Scalia was not an historian . . . His originalist opinions were almost always one-dimensional . . .  David Dorsen 

When it came to freedom of expression under the First Amendment, was Justice Antonin Scalia’s jurisprudence grounded in originalism? Did his First Amendment opinions in the following Roberts Court cases and elsewhere reflect the originalist jurisprudence he made famous?

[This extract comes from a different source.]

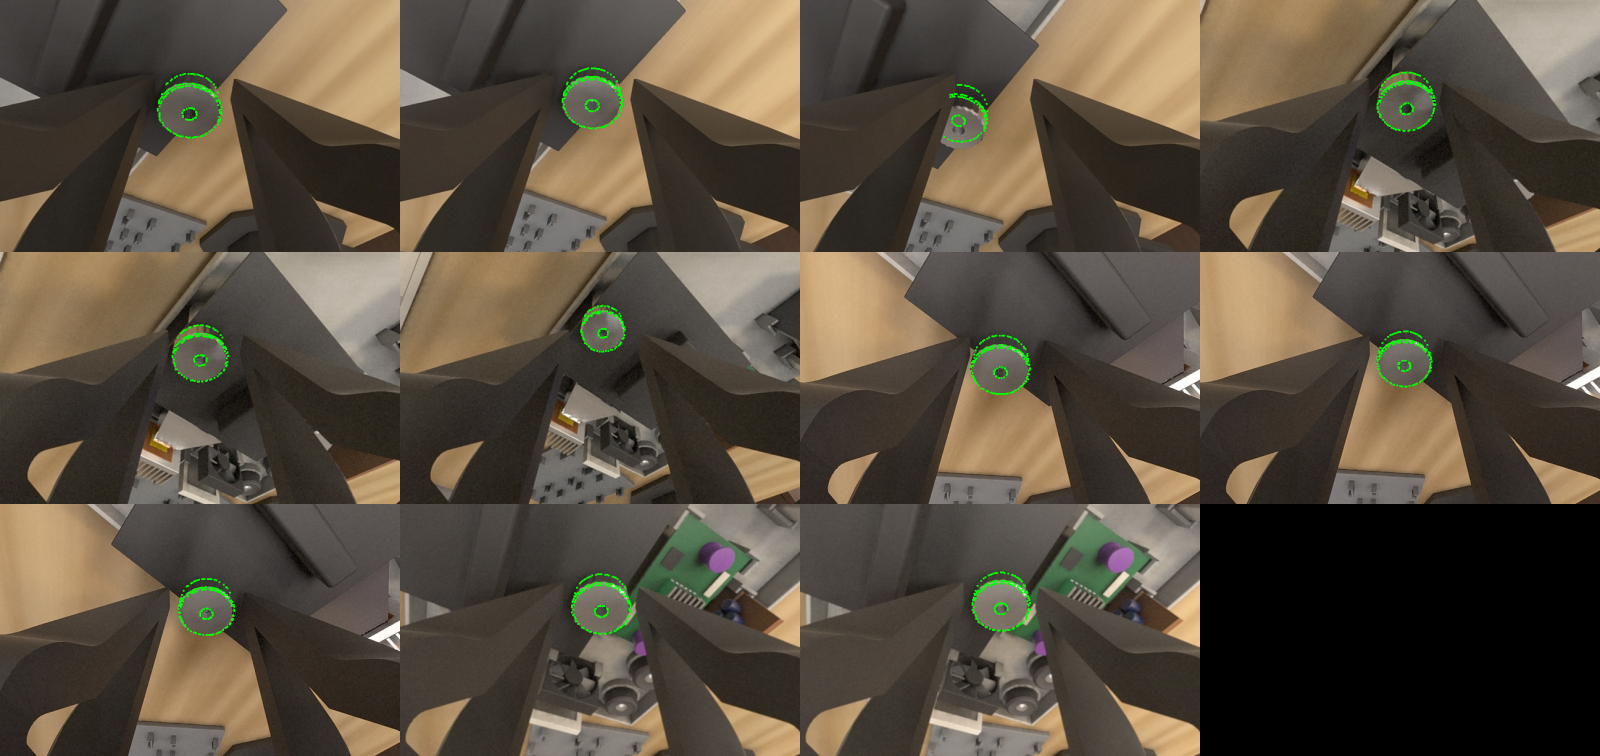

During the Term of the Roberts Court, Justice Scalia wrote five majority opinions in First Amendment free-expression cases. Those opinions and the vote in them are set out below:

  1. Davenport v. Washington Educ. Association (2007) (9-0)
  2. United States v. Williams (2008) (7-2)
  3. New York State Bd. of Elections v. Lopez Torres (2008) (9-0)
  4. Brown v. Entertainment Merchants Association (2011) (7-2)
  5. Nevada Commission on Ethics v. Carrigan (2011) (9-0)

During that same Court era, Justice Scalia wrote dissents in the following cases First Amendment free-expression cases:

  1. Washington State Grange v. Washington State Rep. Party (2008) (7-2)
  2. Borough of Duryea v. Guarneri (2011) (concurring & dissenting in part) (8-1)
  3. Agency for International Development v. Alliance for Open Society International, Inc (2013) (6-2)

During that same Court era, Justice Scalia wrote concurrences in the following cases First Amendment free-expression cases:

  1. McCullen v. Coakley (2014) (9-0)
  2. Doe v. Reed (2010) (8-1)
  3. Pleasant Grove City, UT, et al v. Summum (2009) (9-0)
  4. Citizens United v. Federal Election Commission (2010) (5-4)

Justice Scalia & David Dorsen

How much did his originalist jurisprudence affect his thinking in those cases and others? Not much, says David Dorsen, author of The Unexpected Scalia: A Conservative Justice’s Liberal Opinions (Cambridge University Press, 2017).

In his latest book, Mr. Dorsen (who was a friend of the Justice) writes of Scalia’s “failure to look to the original understanding or meaning of many First Amendment issues ….” In a soon-to-be-posted interview I did with Mr. Dorsen for SCOTusblog, he added: “His originalist jurisprudence did have gaps. Perhaps the most important one was the freedom of speech (aside from pornography).”

Among other things, Dorsen argues that Scalia’s vote in Texas v. Johnson was inconsistent with his originalism: “No textual or historical evidence supports the contention that the society that adopted the First Amendment understood it to cover communicative activity like flag-burning. Symbolic expression, such as pictures and signs, were largely included, but that was it.”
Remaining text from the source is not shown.